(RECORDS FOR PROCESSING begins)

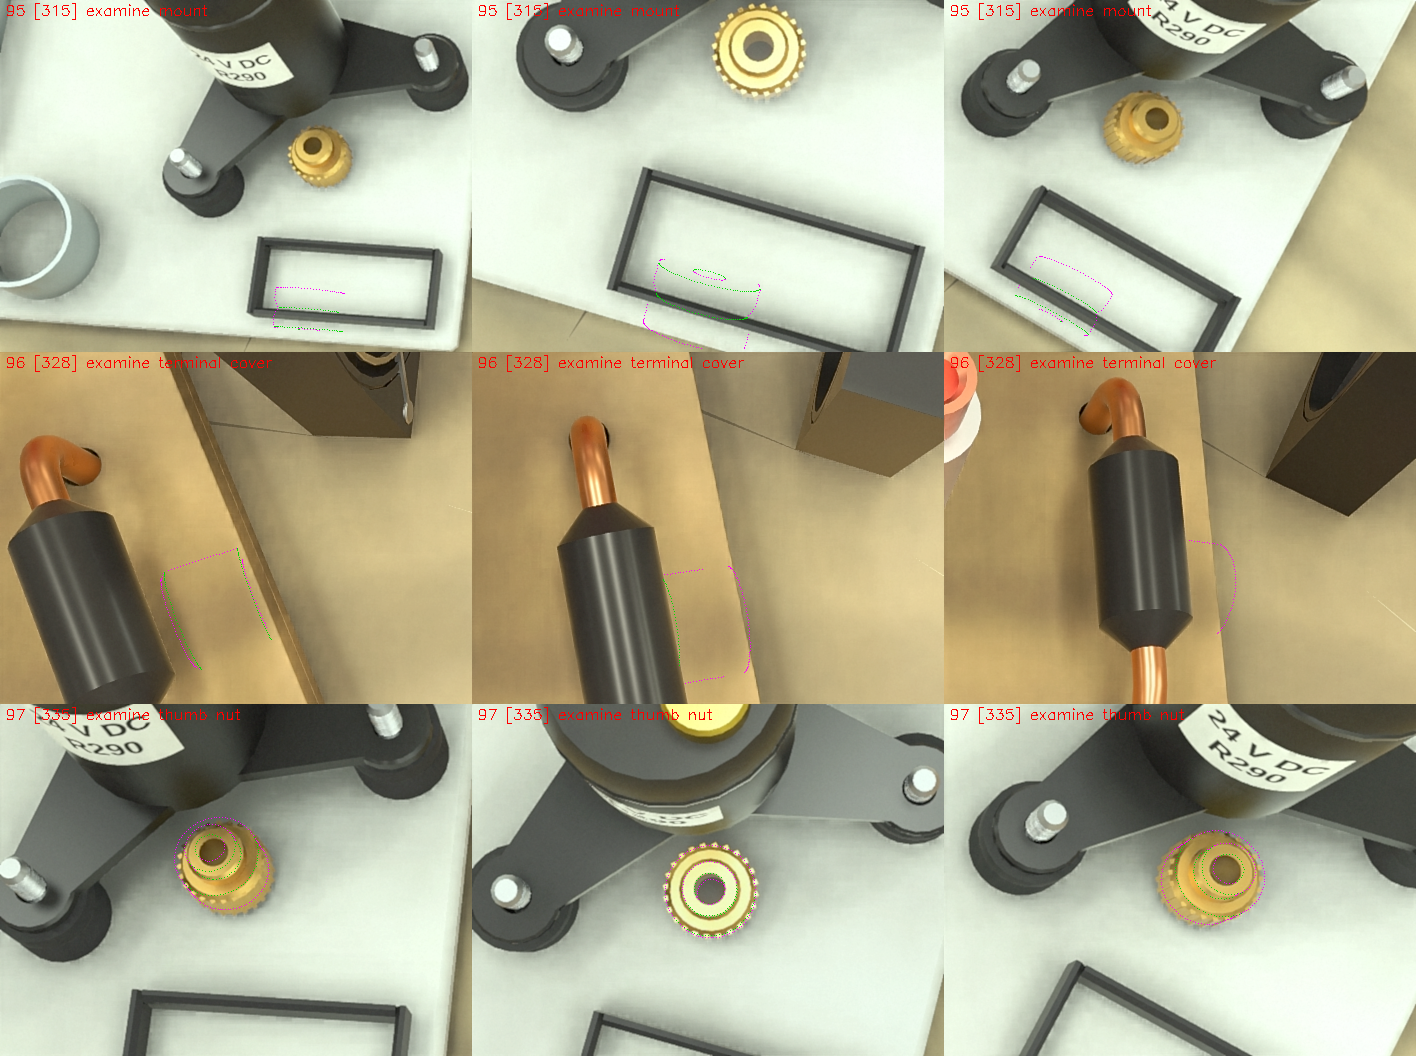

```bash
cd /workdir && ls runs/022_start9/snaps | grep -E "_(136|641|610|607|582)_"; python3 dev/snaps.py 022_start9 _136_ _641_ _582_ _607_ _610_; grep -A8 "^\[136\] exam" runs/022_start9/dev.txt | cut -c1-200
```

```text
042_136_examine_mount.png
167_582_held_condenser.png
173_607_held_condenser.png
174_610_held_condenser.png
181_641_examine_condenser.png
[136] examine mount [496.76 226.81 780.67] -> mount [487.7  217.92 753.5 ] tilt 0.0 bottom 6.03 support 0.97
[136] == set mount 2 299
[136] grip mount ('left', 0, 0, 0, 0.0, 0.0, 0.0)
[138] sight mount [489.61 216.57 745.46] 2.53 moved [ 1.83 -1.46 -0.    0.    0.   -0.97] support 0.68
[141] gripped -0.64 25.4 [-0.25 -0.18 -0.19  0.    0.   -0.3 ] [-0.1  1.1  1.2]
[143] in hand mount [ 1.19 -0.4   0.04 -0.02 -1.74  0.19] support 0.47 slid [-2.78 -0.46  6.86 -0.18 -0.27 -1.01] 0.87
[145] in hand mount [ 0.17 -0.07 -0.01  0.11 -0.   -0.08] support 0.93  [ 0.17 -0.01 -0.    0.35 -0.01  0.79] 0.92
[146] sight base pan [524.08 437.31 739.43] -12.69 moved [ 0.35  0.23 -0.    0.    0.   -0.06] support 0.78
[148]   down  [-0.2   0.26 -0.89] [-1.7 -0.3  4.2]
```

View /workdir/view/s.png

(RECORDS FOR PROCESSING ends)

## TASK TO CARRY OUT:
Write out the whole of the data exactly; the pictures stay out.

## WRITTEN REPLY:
```bash
cd /workdir && ls runs/022_start9/snaps | grep -E "_(136|641|610|607|582)_"; python3 dev/snaps.py 022_start9 _136_ _641_ _582_ _607_ _610_; grep -A8 "^\[136\] exam" runs/022_start9/dev.txt | cut -c1-200
```

```text
042_136_examine_mount.png
167_582_held_condenser.png
173_607_held_condenser.png
174_610_held_condenser.png
181_641_examine_condenser.png
[136] examine mount [496.76 226.81 780.67] -> mount [487.7  217.92 753.5 ] tilt 0.0 bottom 6.03 support 0.97
[136] == set mount 2 299
[136] grip mount ('left', 0, 0, 0, 0.0, 0.0, 0.0)
[138] sight mount [489.61 216.57 745.46] 2.53 moved [ 1.83 -1.46 -0.    0.    0.   -0.97] support 0.68
[141] gripped -0.64 25.4 [-0.25 -0.18 -0.19  0.    0.   -0.3 ] [-0.1  1.1  1.2]
[143] in hand mount [ 1.19 -0.4   0.04 -0.02 -1.74  0.19] support 0.47 slid [-2.78 -0.46  6.86 -0.18 -0.27 -1.01] 0.87
[145] in hand mount [ 0.17 -0.07 -0.01  0.11 -0.   -0.08] support 0.93  [ 0.17 -0.01 -0.    0.35 -0.01  0.79] 0.92
[146] sight base pan [524.08 437.31 739.43] -12.69 moved [ 0.35  0.23 -0.    0.    0.   -0.06] support 0.78
[148]   down  [-0.2   0.26 -0.89] [-1.7 -0.3  4.2]
```

View /workdir/view/s.png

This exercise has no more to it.